Gault sat down, tugged irritably at his cherry swimtrunks. Garcia figured they must be riding clear up the crack of his buttocks.
"Hell, I flew to New Orleans and gave a full statement," Gault said. "How many times do I have to go over it?"
Garcia said, "I've read your statement, Mr. Gault. It's fine as far as it goes. But, see, working the Miami angle, I need a few more details."
"Such as?"
"Such as how did Decker choose you?" Garcia was admiring the empty coffee cup. It looked like real china.
Gault said, "My feelings about Dickie Lockhart were no secret, Sergeant. I'm sure Decker talked to some fishermen, heard the stories. Once he took those photographs, I was the logical choice for a buyer—he knew I hated Dickie, knew I wanted to see him discredited. Plus he knew I was a man of means. He knew I could afford his price, no matter how ludicrous."
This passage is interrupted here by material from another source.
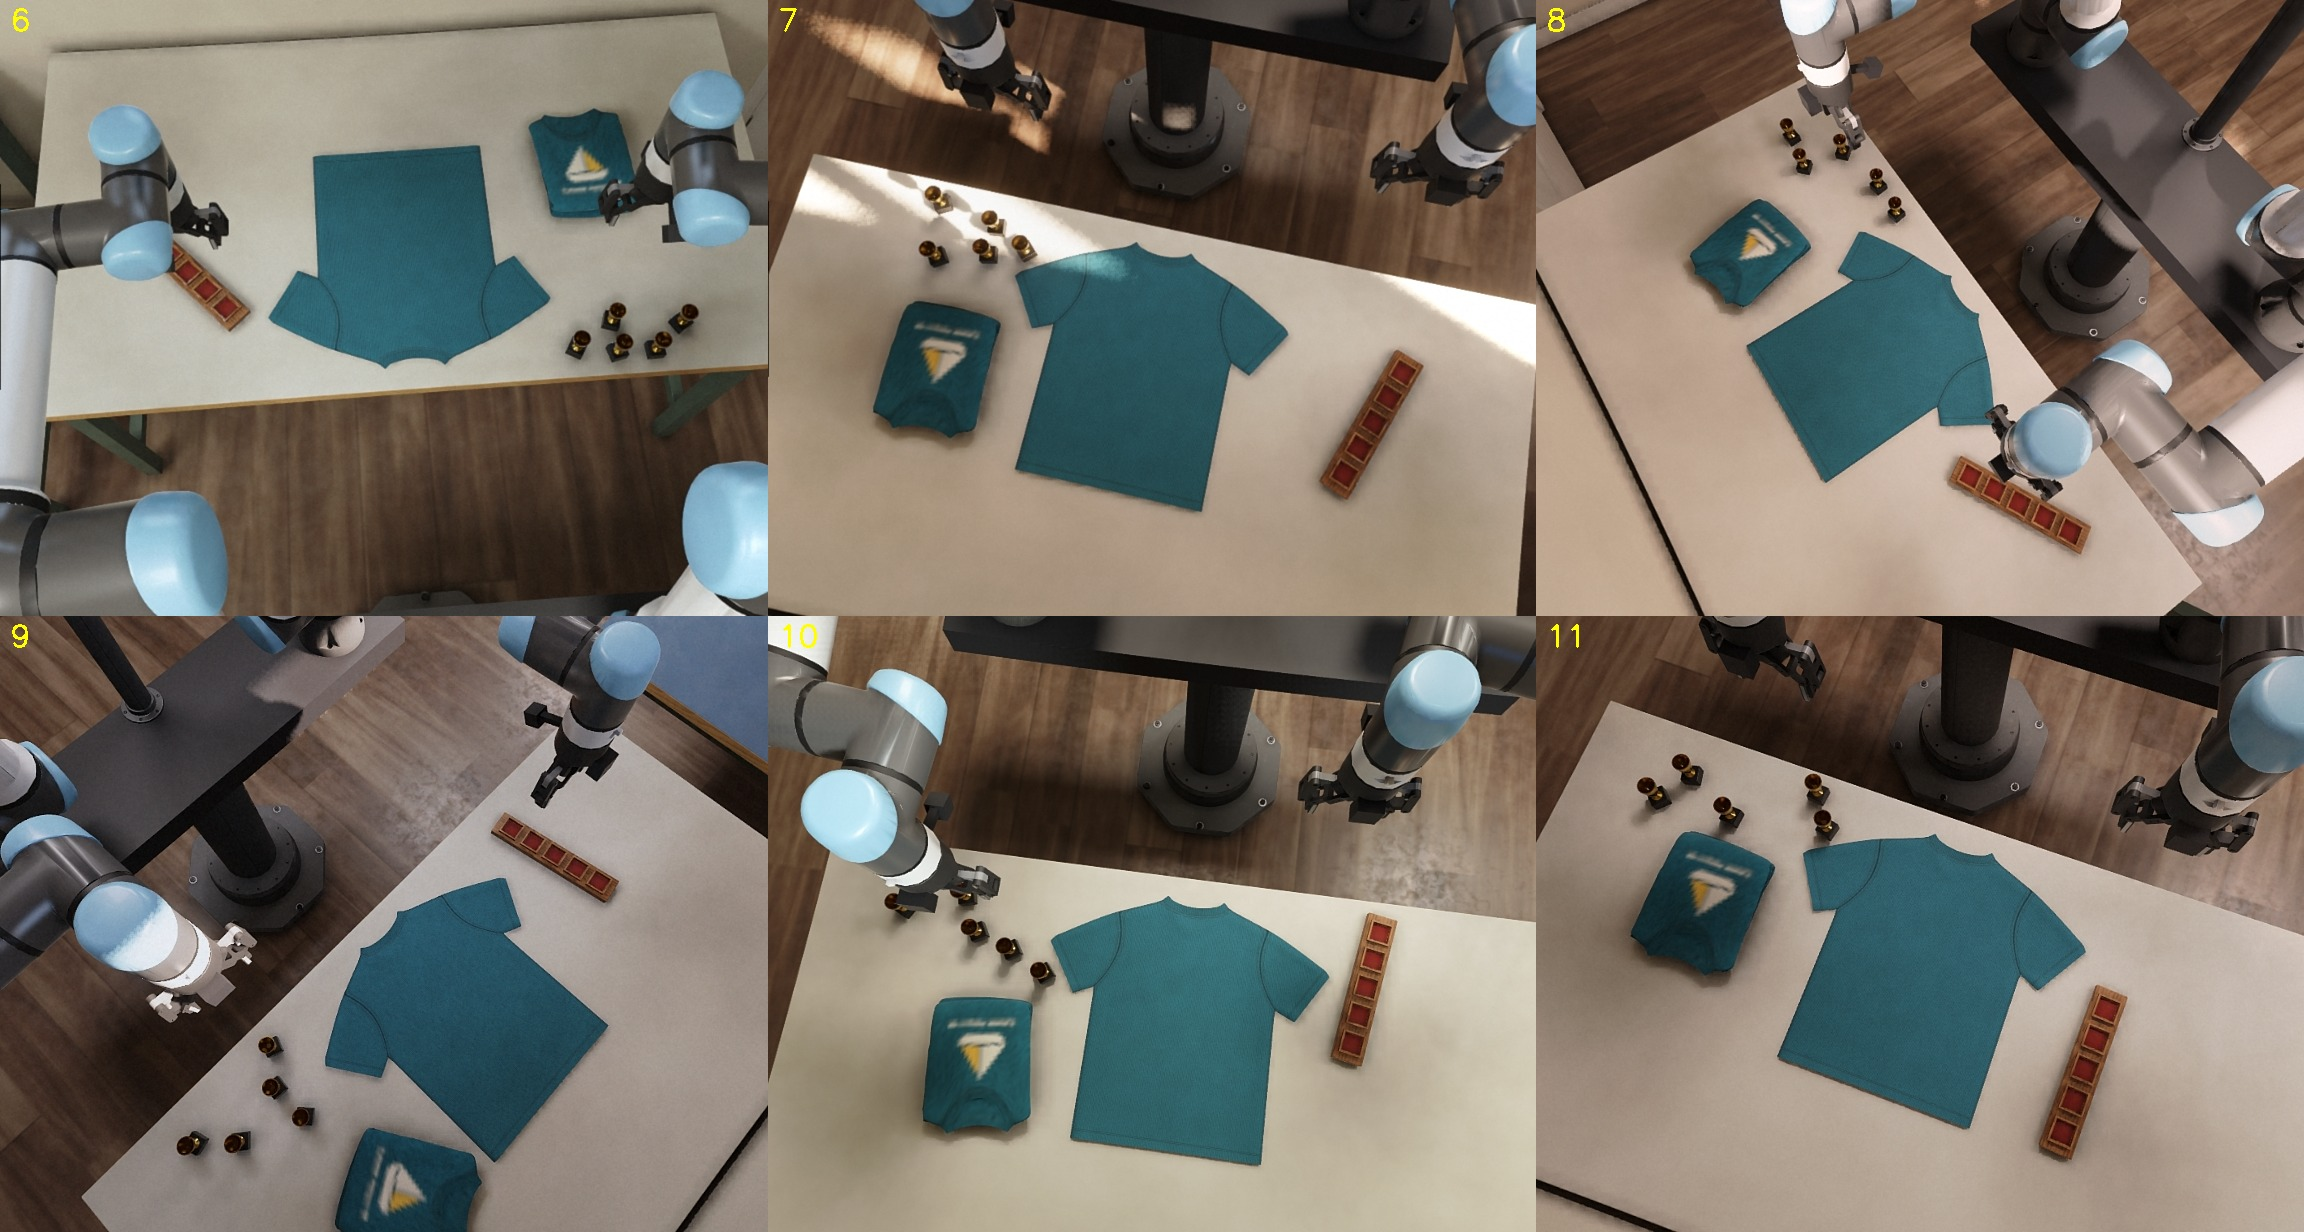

"No, I don't recall that he did. You asked how he picked me and I'm telling you it wasn't too damn difficult."
Garcia said, "How did he first contact you?"
"He called."
"Your secretary just patched him right through?"
"Of course not," Gault said. "He left a message. Left about seventeen messages before finally I got fed up and picked up the phone."
"That's good," Garcia said. From the inside of his tan suit coat he produced a small notebook and wrote something down. "Seventeen messages—your secretary's bound to remember the name, don't you think? She probably wrote his number in a desk calendar somewhere. Even a scrap of paper would be a help."
"I don't know," Gault said. "That was weeks ago. She probably tossed it by now."
Al Garcia left his notebook open on his lap while Gault repeated his story that R. J. Decker had demanded one hundred thousand dollars for the photographs of Dickie Lockhart cheating.
"I told him he was nuts," Gault said. "I told him to take a flying fuck."
"But you saw the pictures."
"Yeah, and it was Dickie, all right, pulling fish cages in a lake somewhere. Illegal as hell."
Garcia said, "So why didn't you buy them?"
"For the obvious reasons, that's why." Gault pretended to be insulted.
"Too much money," Garcia said. "That's the most obvious one."
"Forget the money. It would have been wrong."
"Wrong?"
"Don't look at me like that," Gault said. "You're looking at me like I was a common criminal."
Maybe worse, Garcia thought. He had already decided that Dennis Gault was a liar. The question was, how far did it go?
"The note," the detective said. "Asking for a hundred grand—"
"I gave it to the cops in New Orleans."
"Yes, I know. But I was wondering what Decker meant—remember he used the word 'fee'. Like it was a real case. He said, 'The fee is now a hundred grand,' something like that."
Gault said, "Hell, I knew exactly what he meant."
"Sure, but I was thinking—why he didn't use the word 'price'? I mean, he was talking about the price of the photographs, wasn't he? It just seemed like a funny choice of words."
"Not to me," Gault said.
"When did he give you the note?"
"Same day he showed me the pictures. January 7, I guess it was." Gault got up and went to the bathroom. When he came back he was wearing a monogrammed terrycloth robe over the skimpy red thong. It had gotten chillier in the apartment.
"After I told Decker to get lost, he went right to Lockhart for all the marbles. It was pure blackmail: Pay me or I give the pictures to my pals at the newspaper. Naturally Dickie paid—the poor schmuck had no choice."
Garcia said, "How do you know all this?"
Gault laughed caustically and slapped his hands on his knees. "From R. J. Decker!" he said. "Decker told my sister Elaine. Turns out he was banging her—I'm sure New Orleans must've filled you in. Anyway, Decker told Elaine he squeezed thirty grand out of Dickie before Dickie cut him off. At the tournament Decker went to see him about it, and you know the rest."
"Decker doesn't sound too bright."
"Then why haven't you caught him?"
"What I meant," Garcia said evenly, "is that it wasn't too bright for him to blab all this shit to your sister."